鉄工所跡を改装したside coreのアトリエ 「BUCKLE KÔBÔ」を会場として、 約20組の招待作家たちが出店し、 作品を展示売買する「現代美術ヤミ市」です。
入場料 : ドネーション制 日時:2018年7月21日(土)~22日(日) ※2日間 13:00~21:00 会場: BUCKLE KÔBÔ 〒143-0003 東京都大田区京浜島2-11-7アーギュメンツ / 飯島モトハル / カオス*ラウンジ / カタルシスの岸辺 / 酒井貴史(物々交換所)/ ソノアイダ(藤元明/中村壮志/相澤安嗣志/宮川貴光) / たかくらかずき / 中央本線画廊 / ハムスターの息子に産まれて良かった+カワイタケシ / パープルーム / 柳本悠花 / 山形芸術界隈 / 弓指寛治 / BIEN & 石毛健太 / BLACK TOYS" "US (ADDICT3 / 成田輝 ) / HouxoQue / KOURYOU / Nampei Akaki / SAIAKU ( NAZE / takuya watanabe takuya / 森本悠生 ) × MES / SIDE CORE ...and more
日本には現代美術のマーケットが無い、と言われる。
そして、マーケットがないから現代美術が根付かないのだ、と。 ほんとうにそうなのだろうか。

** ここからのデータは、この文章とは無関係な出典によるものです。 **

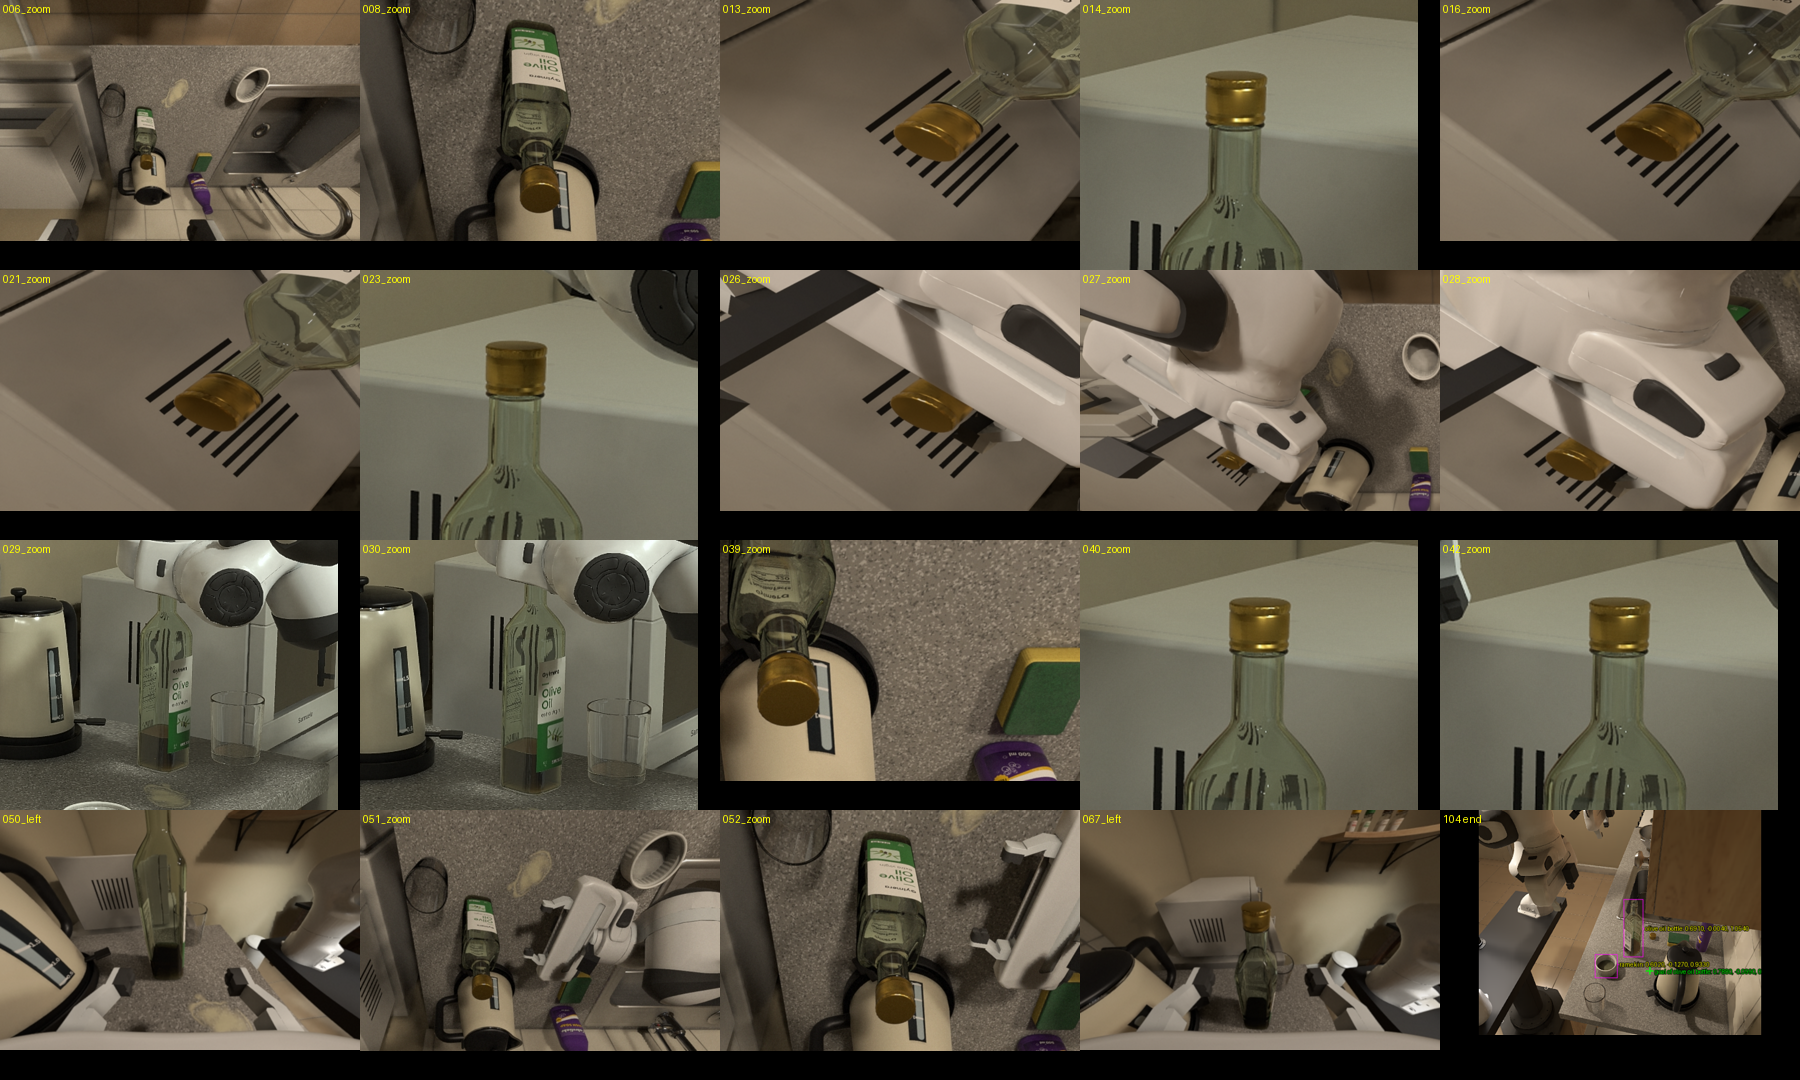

そもそも現代美術は、ゴミのようなものを芸術にする力を持っている。 それは錬金術のようでもあり、詐欺のようでもある。
だからこそ、同時に、多くの「不信」も招いてきた。
「こんなゴミがなぜ芸術なのか」
「ゴミで金儲けする詐欺」
「なんでも現代美術になる」
「現代美術は言った者勝ち」……
このような外部からの不信に対して、心あるインサイダーたちはまず、 知識による啓蒙や教育によって対応しようとしてきた。
アートのトレンドを追い、アートマーケットのイロハを教え、ついには、国際展やアートフェアの真似事をはじめた。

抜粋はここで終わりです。